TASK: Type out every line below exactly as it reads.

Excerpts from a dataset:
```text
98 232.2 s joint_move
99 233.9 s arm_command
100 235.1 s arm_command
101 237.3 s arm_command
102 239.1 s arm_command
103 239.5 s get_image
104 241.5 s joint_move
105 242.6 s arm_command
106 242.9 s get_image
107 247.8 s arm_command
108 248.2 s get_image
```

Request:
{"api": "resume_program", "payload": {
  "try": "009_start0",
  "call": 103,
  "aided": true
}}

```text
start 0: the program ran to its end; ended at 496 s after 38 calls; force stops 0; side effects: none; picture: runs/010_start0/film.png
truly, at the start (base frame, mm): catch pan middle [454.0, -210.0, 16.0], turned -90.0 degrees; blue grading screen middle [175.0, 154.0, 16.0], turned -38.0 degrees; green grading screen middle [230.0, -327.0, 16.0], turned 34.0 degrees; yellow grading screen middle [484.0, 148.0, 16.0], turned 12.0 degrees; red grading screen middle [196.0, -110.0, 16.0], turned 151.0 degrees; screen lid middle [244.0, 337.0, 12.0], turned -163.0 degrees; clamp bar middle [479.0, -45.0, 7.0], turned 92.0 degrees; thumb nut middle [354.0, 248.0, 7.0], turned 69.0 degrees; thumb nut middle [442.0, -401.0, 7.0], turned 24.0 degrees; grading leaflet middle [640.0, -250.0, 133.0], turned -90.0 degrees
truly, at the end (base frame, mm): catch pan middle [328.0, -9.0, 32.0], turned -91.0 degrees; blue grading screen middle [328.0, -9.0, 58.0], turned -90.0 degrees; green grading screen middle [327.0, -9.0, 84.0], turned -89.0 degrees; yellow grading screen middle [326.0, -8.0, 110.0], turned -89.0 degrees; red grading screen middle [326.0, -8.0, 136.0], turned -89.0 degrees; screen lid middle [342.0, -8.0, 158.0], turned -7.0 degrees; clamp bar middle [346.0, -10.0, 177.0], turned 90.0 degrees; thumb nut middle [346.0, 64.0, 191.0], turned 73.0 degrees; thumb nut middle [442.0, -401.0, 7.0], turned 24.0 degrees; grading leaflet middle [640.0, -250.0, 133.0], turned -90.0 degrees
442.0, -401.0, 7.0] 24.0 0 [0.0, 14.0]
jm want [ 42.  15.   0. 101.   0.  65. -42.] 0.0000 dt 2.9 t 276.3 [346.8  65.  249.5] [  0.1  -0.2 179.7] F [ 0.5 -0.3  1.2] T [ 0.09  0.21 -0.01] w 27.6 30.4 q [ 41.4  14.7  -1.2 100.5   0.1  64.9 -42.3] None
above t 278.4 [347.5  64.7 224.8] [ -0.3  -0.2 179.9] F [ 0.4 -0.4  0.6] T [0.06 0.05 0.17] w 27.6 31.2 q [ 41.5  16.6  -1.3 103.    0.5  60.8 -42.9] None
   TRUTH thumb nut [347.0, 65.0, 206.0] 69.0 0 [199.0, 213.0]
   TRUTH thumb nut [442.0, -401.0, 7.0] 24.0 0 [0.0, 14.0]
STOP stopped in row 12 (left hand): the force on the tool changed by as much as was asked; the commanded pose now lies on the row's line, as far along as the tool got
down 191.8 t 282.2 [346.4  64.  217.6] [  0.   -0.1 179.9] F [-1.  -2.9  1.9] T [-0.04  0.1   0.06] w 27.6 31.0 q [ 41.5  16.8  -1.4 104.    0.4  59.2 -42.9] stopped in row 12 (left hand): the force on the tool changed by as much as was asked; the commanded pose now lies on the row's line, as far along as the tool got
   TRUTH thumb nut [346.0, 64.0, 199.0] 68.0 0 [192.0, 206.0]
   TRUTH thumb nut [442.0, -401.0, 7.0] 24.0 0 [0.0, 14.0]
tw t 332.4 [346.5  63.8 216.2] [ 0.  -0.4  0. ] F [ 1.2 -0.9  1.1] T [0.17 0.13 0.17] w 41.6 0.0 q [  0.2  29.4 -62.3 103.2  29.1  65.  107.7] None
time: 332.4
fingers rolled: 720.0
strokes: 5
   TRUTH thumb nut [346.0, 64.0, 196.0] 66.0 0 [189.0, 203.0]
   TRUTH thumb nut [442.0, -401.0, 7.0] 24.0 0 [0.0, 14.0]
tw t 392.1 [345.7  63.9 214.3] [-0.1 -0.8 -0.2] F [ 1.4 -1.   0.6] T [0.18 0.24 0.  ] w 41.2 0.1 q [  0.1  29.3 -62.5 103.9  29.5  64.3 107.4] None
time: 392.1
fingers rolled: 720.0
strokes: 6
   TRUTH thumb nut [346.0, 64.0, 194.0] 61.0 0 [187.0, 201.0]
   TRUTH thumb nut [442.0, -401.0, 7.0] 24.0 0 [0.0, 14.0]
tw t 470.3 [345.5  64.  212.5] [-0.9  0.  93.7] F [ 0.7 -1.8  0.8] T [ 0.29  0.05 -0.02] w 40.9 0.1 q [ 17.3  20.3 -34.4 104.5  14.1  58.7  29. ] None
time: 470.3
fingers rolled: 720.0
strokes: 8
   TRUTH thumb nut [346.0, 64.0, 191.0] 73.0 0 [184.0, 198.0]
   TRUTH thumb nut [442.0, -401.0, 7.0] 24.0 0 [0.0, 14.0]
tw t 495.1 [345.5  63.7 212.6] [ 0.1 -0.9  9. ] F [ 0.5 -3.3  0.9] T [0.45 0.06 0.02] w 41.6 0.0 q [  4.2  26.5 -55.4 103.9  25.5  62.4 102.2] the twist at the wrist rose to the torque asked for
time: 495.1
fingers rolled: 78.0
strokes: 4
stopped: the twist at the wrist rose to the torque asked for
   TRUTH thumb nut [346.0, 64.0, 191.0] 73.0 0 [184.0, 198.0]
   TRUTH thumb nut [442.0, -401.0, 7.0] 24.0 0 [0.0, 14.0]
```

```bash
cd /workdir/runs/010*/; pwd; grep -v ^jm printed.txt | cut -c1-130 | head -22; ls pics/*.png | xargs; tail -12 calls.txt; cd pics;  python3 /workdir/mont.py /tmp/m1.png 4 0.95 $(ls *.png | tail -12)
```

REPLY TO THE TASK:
```text
98 232.2 s joint_move
99 233.9 s arm_command
100 235.1 s arm_command
101 237.3 s arm_command
102 239.1 s arm_command
103 239.5 s get_image
104 241.5 s joint_move
105 242.6 s arm_command
106 242.9 s get_image
107 247.8 s arm_command
108 248.2 s get_image
```

Request:
{"api": "resume_program", "payload": {
  "try": "009_start0",
  "call": 103,
  "aided": true
}}

```text
start 0: the program ran to its end; ended at 496 s after 38 calls; force stops 0; side effects: none; picture: runs/010_start0/film.png
truly, at the start (base frame, mm): catch pan middle [454.0, -210.0, 16.0], turned -90.0 degrees; blue grading screen middle [175.0, 154.0, 16.0], turned -38.0 degrees; green grading screen middle [230.0, -327.0, 16.0], turned 34.0 degrees; yellow grading screen middle [484.0, 148.0, 16.0], turned 12.0 degrees; red grading screen middle [196.0, -110.0, 16.0], turned 151.0 degrees; screen lid middle [244.0, 337.0, 12.0], turned -163.0 degrees; clamp bar middle [479.0, -45.0, 7.0], turned 92.0 degrees; thumb nut middle [354.0, 248.0, 7.0], turned 69.0 degrees; thumb nut middle [442.0, -401.0, 7.0], turned 24.0 degrees; grading leaflet middle [640.0, -250.0, 133.0], turned -90.0 degrees
truly, at the end (base frame, mm): catch pan middle [328.0, -9.0, 32.0], turned -91.0 degrees; blue grading screen middle [328.0, -9.0, 58.0], turned -90.0 degrees; green grading screen middle [327.0, -9.0, 84.0], turned -89.0 degrees; yellow grading screen middle [326.0, -8.0, 110.0], turned -89.0 degrees; red grading screen middle [326.0, -8.0, 136.0], turned -89.0 degrees; screen lid middle [342.0, -8.0, 158.0], turned -7.0 degrees; clamp bar middle [346.0, -10.0, 177.0], turned 90.0 degrees; thumb nut middle [346.0, 64.0, 191.0], turned 73.0 degrees; thumb nut middle [442.0, -401.0, 7.0], turned 24.0 degrees; grading leaflet middle [640.0, -250.0, 133.0], turned -90.0 degrees
442.0, -401.0, 7.0] 24.0 0 [0.0, 14.0]
jm want [ 42.  15.   0. 101.   0.  65. -42.] 0.0000 dt 2.9 t 276.3 [346.8  65.  249.5] [  0.1  -0.2 179.7] F [ 0.5 -0.3  1.2] T [ 0.09  0.21 -0.01] w 27.6 30.4 q [ 41.4  14.7  -1.2 100.5   0.1  64.9 -42.3] None
above t 278.4 [347.5  64.7 224.8] [ -0.3  -0.2 179.9] F [ 0.4 -0.4  0.6] T [0.06 0.05 0.17] w 27.6 31.2 q [ 41.5  16.6  -1.3 103.    0.5  60.8 -42.9] None
   TRUTH thumb nut [347.0, 65.0, 206.0] 69.0 0 [199.0, 213.0]
   TRUTH thumb nut [442.0, -401.0, 7.0] 24.0 0 [0.0, 14.0]
STOP stopped in row 12 (left hand): the force on the tool changed by as much as was asked; the commanded pose now lies on the row's line, as far along as the tool got
down 191.8 t 282.2 [346.4  64.  217.6] [  0.   -0.1 179.9] F [-1.  -2.9  1.9] T [-0.04  0.1   0.06] w 27.6 31.0 q [ 41.5  16.8  -1.4 104.    0.4  59.2 -42.9] stopped in row 12 (left hand): the force on the tool changed by as much as was asked; the commanded pose now lies on the row's line, as far along as the tool got
   TRUTH thumb nut [346.0, 64.0, 199.0] 68.0 0 [192.0, 206.0]
   TRUTH thumb nut [442.0, -401.0, 7.0] 24.0 0 [0.0, 14.0]
tw t 332.4 [346.5  63.8 216.2] [ 0.  -0.4  0. ] F [ 1.2 -0.9  1.1] T [0.17 0.13 0.17] w 41.6 0.0 q [  0.2  29.4 -62.3 103.2  29.1  65.  107.7] None
time: 332.4
fingers rolled: 720.0
strokes: 5
   TRUTH thumb nut [346.0, 64.0, 196.0] 66.0 0 [189.0, 203.0]
   TRUTH thumb nut [442.0, -401.0, 7.0] 24.0 0 [0.0, 14.0]
tw t 392.1 [345.7  63.9 214.3] [-0.1 -0.8 -0.2] F [ 1.4 -1.   0.6] T [0.18 0.24 0.  ] w 41.2 0.1 q [  0.1  29.3 -62.5 103.9  29.5  64.3 107.4] None
time: 392.1
fingers rolled: 720.0
strokes: 6
   TRUTH thumb nut [346.0, 64.0, 194.0] 61.0 0 [187.0, 201.0]
   TRUTH thumb nut [442.0, -401.0, 7.0] 24.0 0 [0.0, 14.0]
tw t 470.3 [345.5  64.  212.5] [-0.9  0.  93.7] F [ 0.7 -1.8  0.8] T [ 0.29  0.05 -0.02] w 40.9 0.1 q [ 17.3  20.3 -34.4 104.5  14.1  58.7  29. ] None
time: 470.3
fingers rolled: 720.0
strokes: 8
   TRUTH thumb nut [346.0, 64.0, 191.0] 73.0 0 [184.0, 198.0]
   TRUTH thumb nut [442.0, -401.0, 7.0] 24.0 0 [0.0, 14.0]
tw t 495.1 [345.5  63.7 212.6] [ 0.1 -0.9  9. ] F [ 0.5 -3.3  0.9] T [0.45 0.06 0.02] w 41.6 0.0 q [  4.2  26.5 -55.4 103.9  25.5  62.4 102.2] the twist at the wrist rose to the torque asked for
time: 495.1
fingers rolled: 78.0
strokes: 4
stopped: the twist at the wrist rose to the torque asked for
   TRUTH thumb nut [346.0, 64.0, 191.0] 73.0 0 [184.0, 198.0]
   TRUTH thumb nut [442.0, -401.0, 7.0] 24.0 0 [0.0, 14.0]
```

```bash
cd /workdir/runs/010*/; pwd; grep -v ^jm printed.txt | cut -c1-130 | head -22; ls pics/*.png | xargs; tail -12 calls.txt; cd pics;  python3 /workdir/mont.py /tmp/m1.png 4 0.95 $(ls *.png | tail -12)
```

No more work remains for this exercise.